Is the EU-China investment deal dead? It was last week sunk down by 599 votes to 30 in the European Parliament, but that’s not being taken very seriously in Beijing if the national press is anything to go by. China’s state media is a fair proxy for what the famously opaque ruling party is thinking, and it has been calm in its analysis. All this offers an interesting insight into how China sees Europe.
For China’s press, European protests – even the vote – are just hot air. It points out that background work on the deal continues to go ahead. So the legal text for the supposedly dead EU-China deal is still being reviewed, finalised and translated into the EU’s 24 official languages – which will be early next year. By which point, Emmanuel Macron will be holding the European Council presidency. ‘I expect that the conversation surrounding the deal will return to impartiality and rationality’, said Zhou Xiaoyan, an Tsinghua University academic commented to Xinhua News Agency.
The feeling in China is that, for all of the drama in the European Parliament, the French and Germans want this to go ahead – and will get their way in the end. ‘It must be said that Germany’s understanding of the situation is much deeper than many European countries’, one writes, and ‘Thankfully, one EU country has maintained its rationality’, another said. In China, Angela Merkel has long been respected as a stable politician with the right priorities – i.e., not one to let a fuss about human rights get in the way of a good trade deal. Her campaign for building another massive gas pipe to Russia, Nord Stream 2, has come in defiance of outrage in the European Parliament. This will be closely followed in China.
But there is one threat. The incisive business paper, Caixin, points out that Merkel will soon be gone – and perhaps replaced by the Green Party’s Annalena Baerbock. ‘The vocal German Greens, who have been quite critical of the investment deal, may well be part of Germany’s next government, if not the leading coalition partner,’ it says. She certainly is vocal, having initiated an European Parliament resolution condemning human rights violations in Xinjiang, which paved the way for the EU’s sanctions on Chinese officials earlier this year.
China has always had trouble understanding why human rights concerns should play a part in trade talks or foreign policy at large. The commentary in state media assumes that leaders have to go through the motions, perhaps to assuage a domestic audience, but will ultimately seek a deal with Beijing. This mercantilist view risks underestimating the genuine strength of feeling over the Xinjiang issue. This might go some way to explain why China slapped sanctions on such a cross-section of British and European politicians. What was seen as a counter-productive move in the West makes more sense if you think, as the Chinese do, that human rights concerns are just noise in international trade.

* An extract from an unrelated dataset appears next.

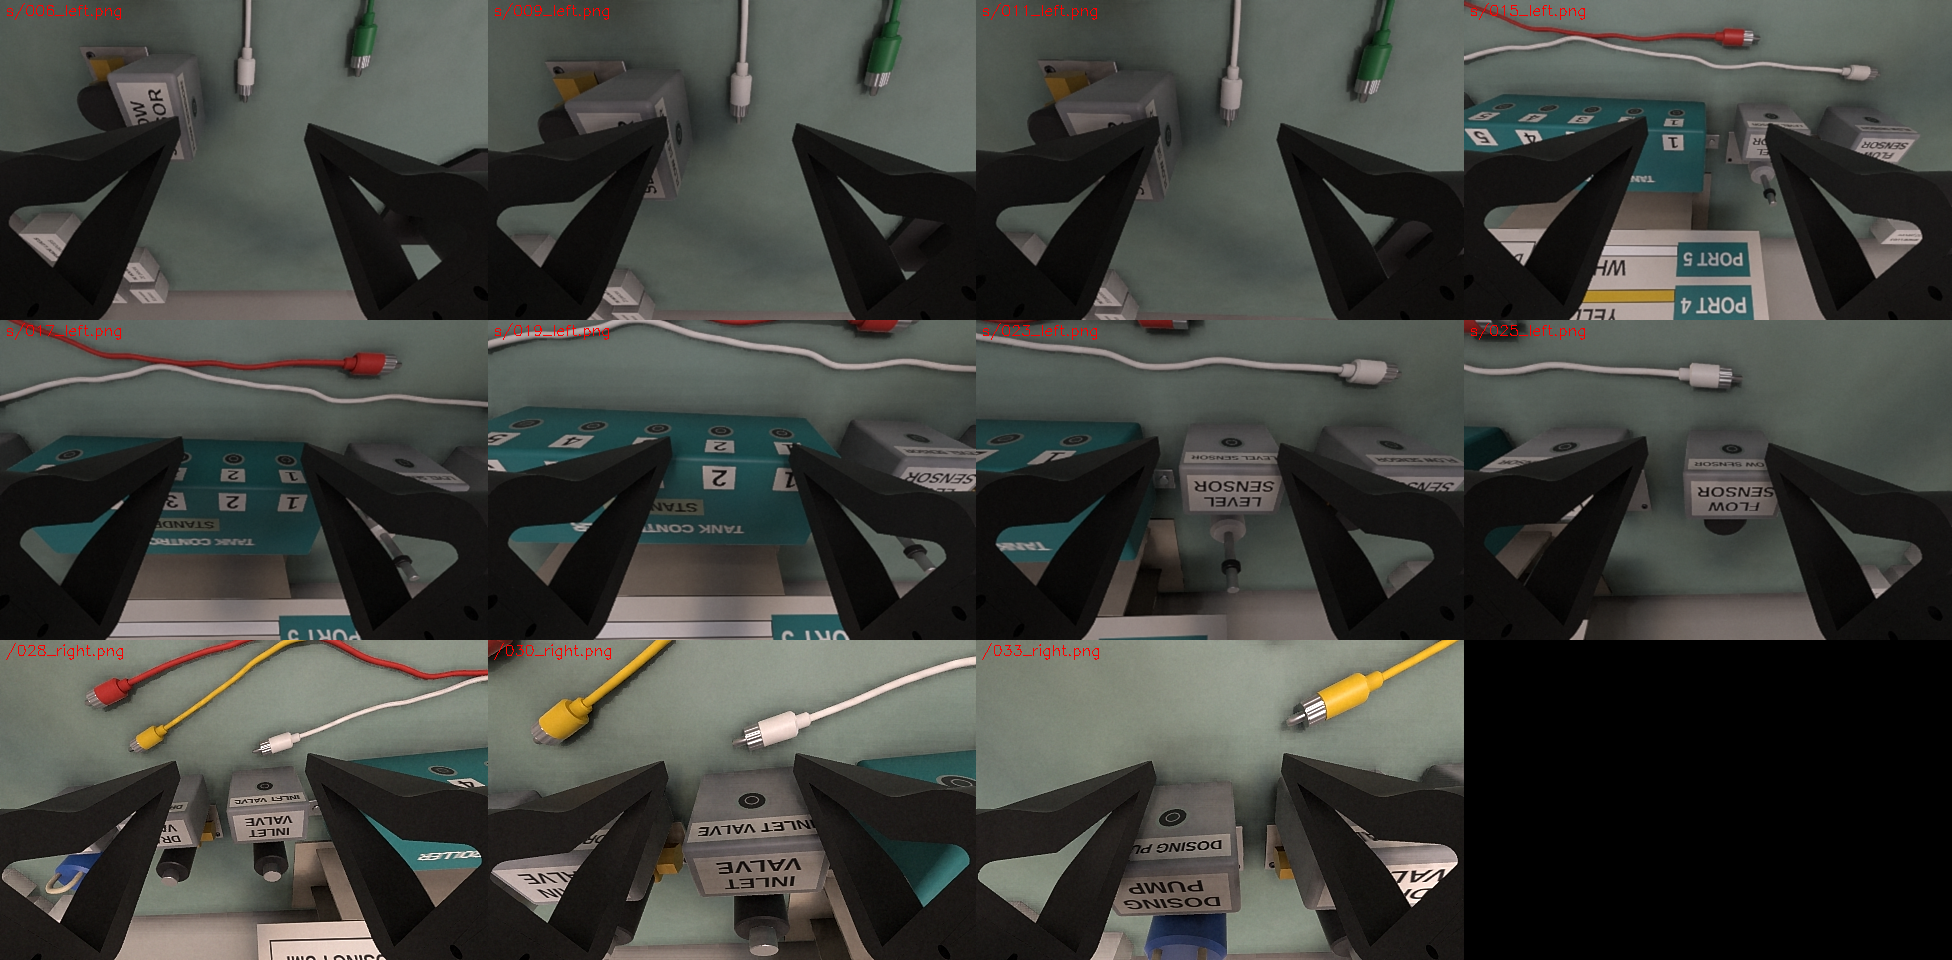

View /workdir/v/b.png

For years Beijing has done well out of former Chinese leader Deng Xiaoping’s foreign policy maxim of ‘hide your strength, bide your time’. The CCP may not be keen on hiding its strength anymore, but when it comes to this investment deal (already seven years in the making), it is willing to bide a little more time. It is betting that, in the end, money will speak loudest in Europe. At the end of the day, it may even be right.